Star in closest orbit ever seen around black hole

White dwarf found orbiting around black hole in closest range ever seen, located 14,800 light years away from Earth.

Katie Willis - 13 March 2017

Astronomers have found evidence of a star that orbits around a black hole every 28 minutes. This could be the tightest orbital dance ever seen by a black hole and a companion star.

The close-in stellar couple, or binary, is located in the globular cluster 47 Tucanae, a dense cluster of stars in our galaxy about 14,800 light years away from Earth.

While astronomers have known about this binary for many years, it wasn't until 2015 that radio observations revealed the pair likely contains a black hole pulling material from a companion star.

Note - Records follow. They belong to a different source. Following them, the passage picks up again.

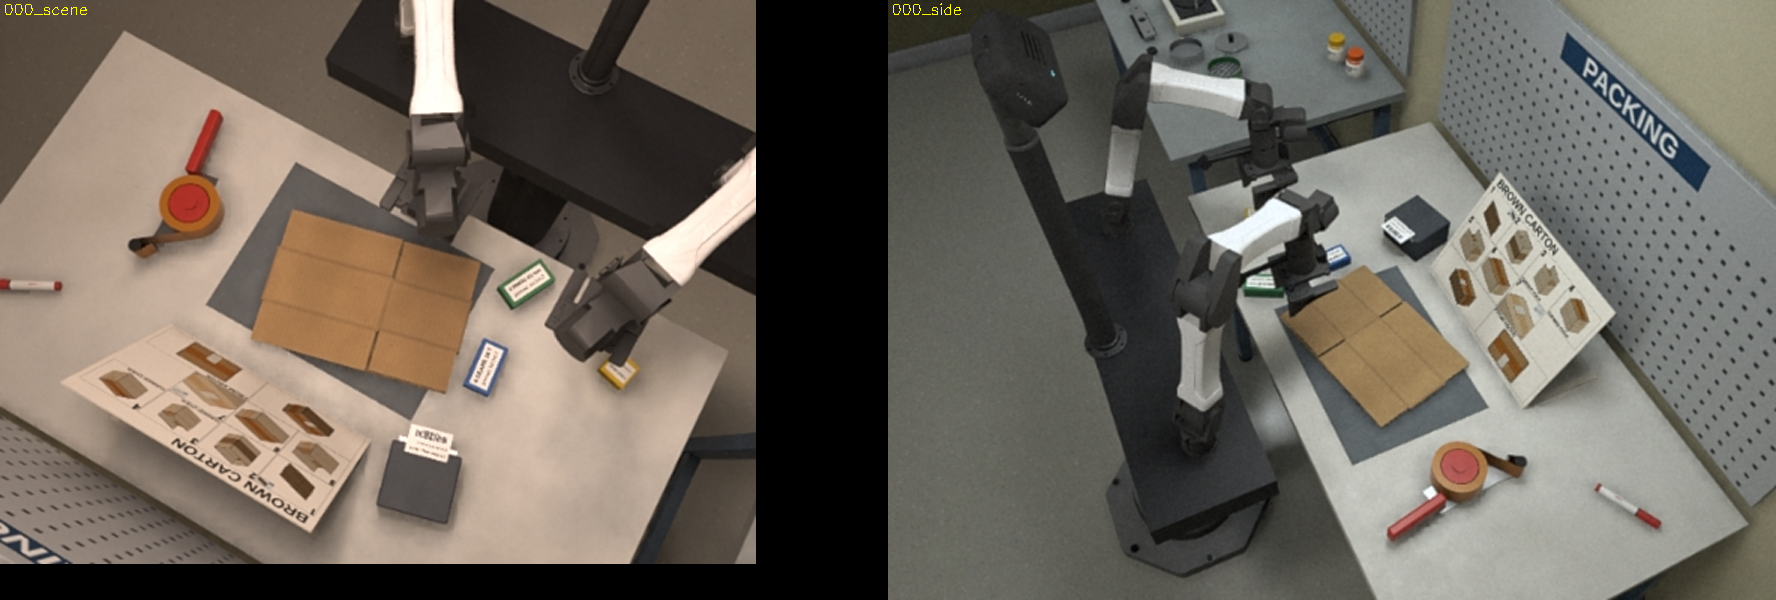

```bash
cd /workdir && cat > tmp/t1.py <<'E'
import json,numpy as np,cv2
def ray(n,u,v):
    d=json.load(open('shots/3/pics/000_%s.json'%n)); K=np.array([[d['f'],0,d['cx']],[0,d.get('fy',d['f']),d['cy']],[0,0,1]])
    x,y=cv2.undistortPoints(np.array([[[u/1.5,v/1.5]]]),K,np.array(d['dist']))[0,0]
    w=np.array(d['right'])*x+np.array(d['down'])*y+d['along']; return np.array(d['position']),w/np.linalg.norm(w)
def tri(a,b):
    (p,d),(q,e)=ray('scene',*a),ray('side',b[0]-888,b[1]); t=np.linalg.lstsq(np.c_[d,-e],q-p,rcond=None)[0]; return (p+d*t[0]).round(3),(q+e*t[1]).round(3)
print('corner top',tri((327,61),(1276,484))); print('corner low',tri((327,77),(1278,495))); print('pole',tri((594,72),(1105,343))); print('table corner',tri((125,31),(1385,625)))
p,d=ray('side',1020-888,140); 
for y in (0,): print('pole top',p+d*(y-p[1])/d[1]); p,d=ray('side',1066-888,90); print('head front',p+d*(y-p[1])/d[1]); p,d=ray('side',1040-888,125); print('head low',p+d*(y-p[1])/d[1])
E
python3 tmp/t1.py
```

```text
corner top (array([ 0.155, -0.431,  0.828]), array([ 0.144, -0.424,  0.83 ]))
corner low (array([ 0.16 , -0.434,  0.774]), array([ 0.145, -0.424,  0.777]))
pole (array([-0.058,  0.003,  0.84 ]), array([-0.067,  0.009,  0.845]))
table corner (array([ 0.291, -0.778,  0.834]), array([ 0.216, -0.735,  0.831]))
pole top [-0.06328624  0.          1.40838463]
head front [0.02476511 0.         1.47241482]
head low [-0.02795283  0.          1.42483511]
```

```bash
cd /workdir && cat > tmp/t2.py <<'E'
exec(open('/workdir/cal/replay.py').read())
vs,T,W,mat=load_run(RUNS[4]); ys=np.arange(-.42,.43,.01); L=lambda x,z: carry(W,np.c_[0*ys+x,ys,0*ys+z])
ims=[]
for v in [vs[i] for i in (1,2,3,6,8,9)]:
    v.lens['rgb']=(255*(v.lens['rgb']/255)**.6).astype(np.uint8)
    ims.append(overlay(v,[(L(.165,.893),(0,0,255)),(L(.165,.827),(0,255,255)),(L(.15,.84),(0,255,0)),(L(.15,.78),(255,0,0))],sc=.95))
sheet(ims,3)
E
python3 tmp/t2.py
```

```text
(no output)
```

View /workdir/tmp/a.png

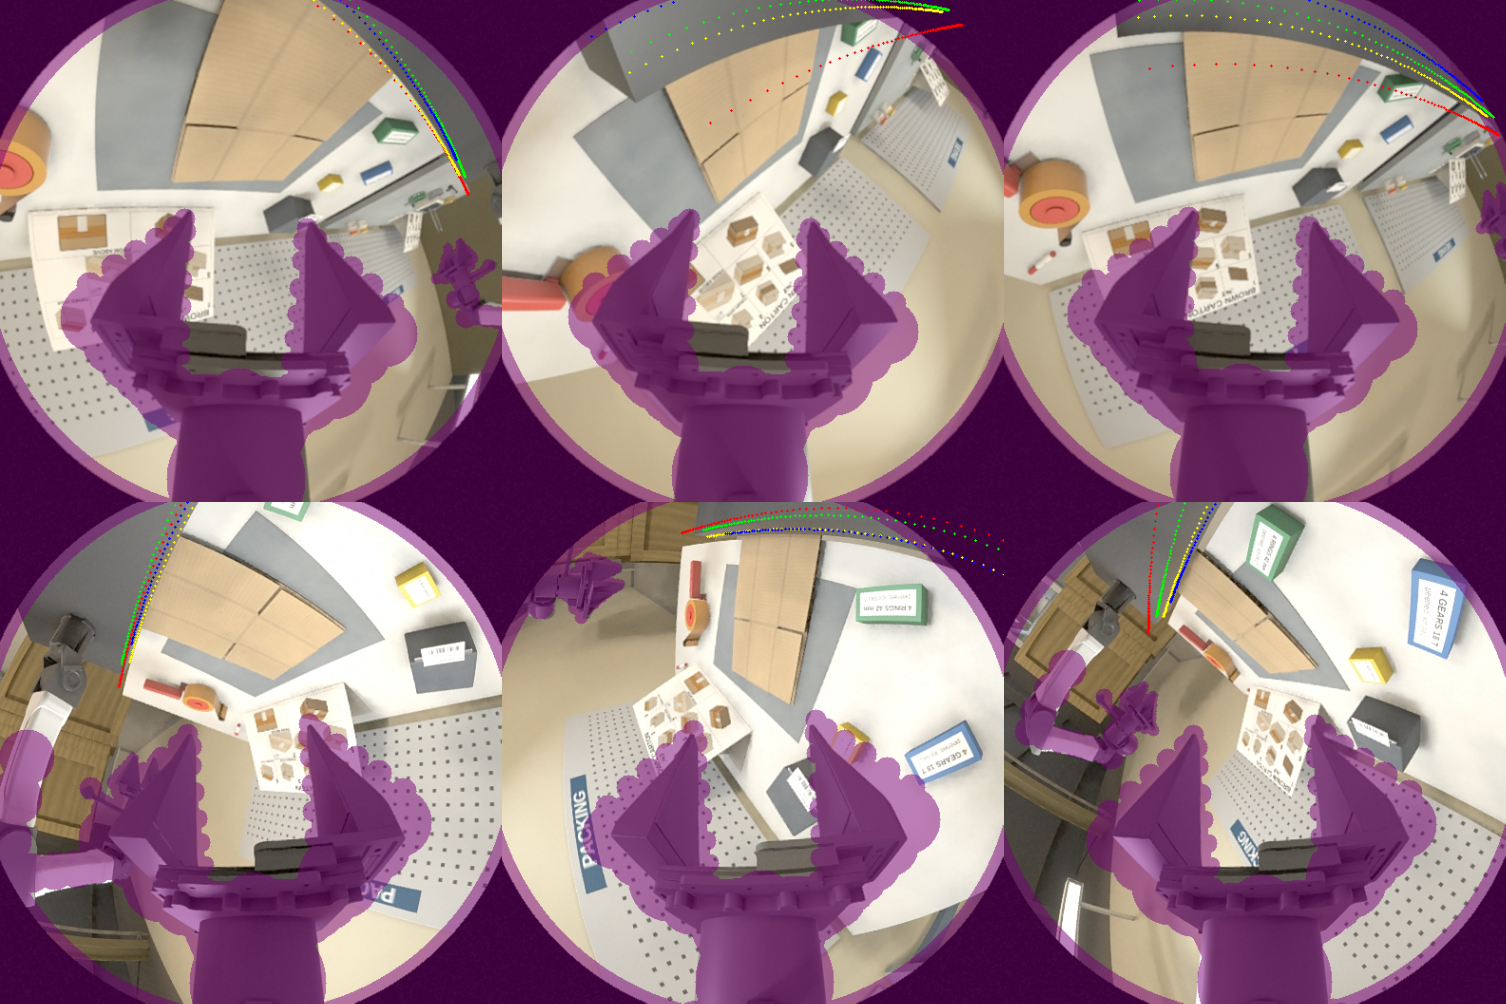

Arash Bahramian, former PhD student, and Craig Heinke, associate professor in the Department of Physics, led the international team investigating the phenomenon. The discovery was made using NASA's Chandra X-ray Observatory as well as NASA's NuSTAR and the Australia Telescope Compact Array.

"This white dwarf is so close to the black hole that material is being pulled away from the star and dumped onto a disk of matter around the black hole before falling in," said Bahramian, lead author on the study. "Luckily for this star, we don't think it will follow this path into oblivion, but instead will stay in orbit."

Although the white dwarf does not appear to be in danger of falling in or being torn apart by the black hole, its fate is uncertain.

"Eventually so much matter may be pulled away from the white dwarf that it ends up becoming an exotic kind of planet," said Heinke. "Or, the white dwarf may also completely evaporate one day."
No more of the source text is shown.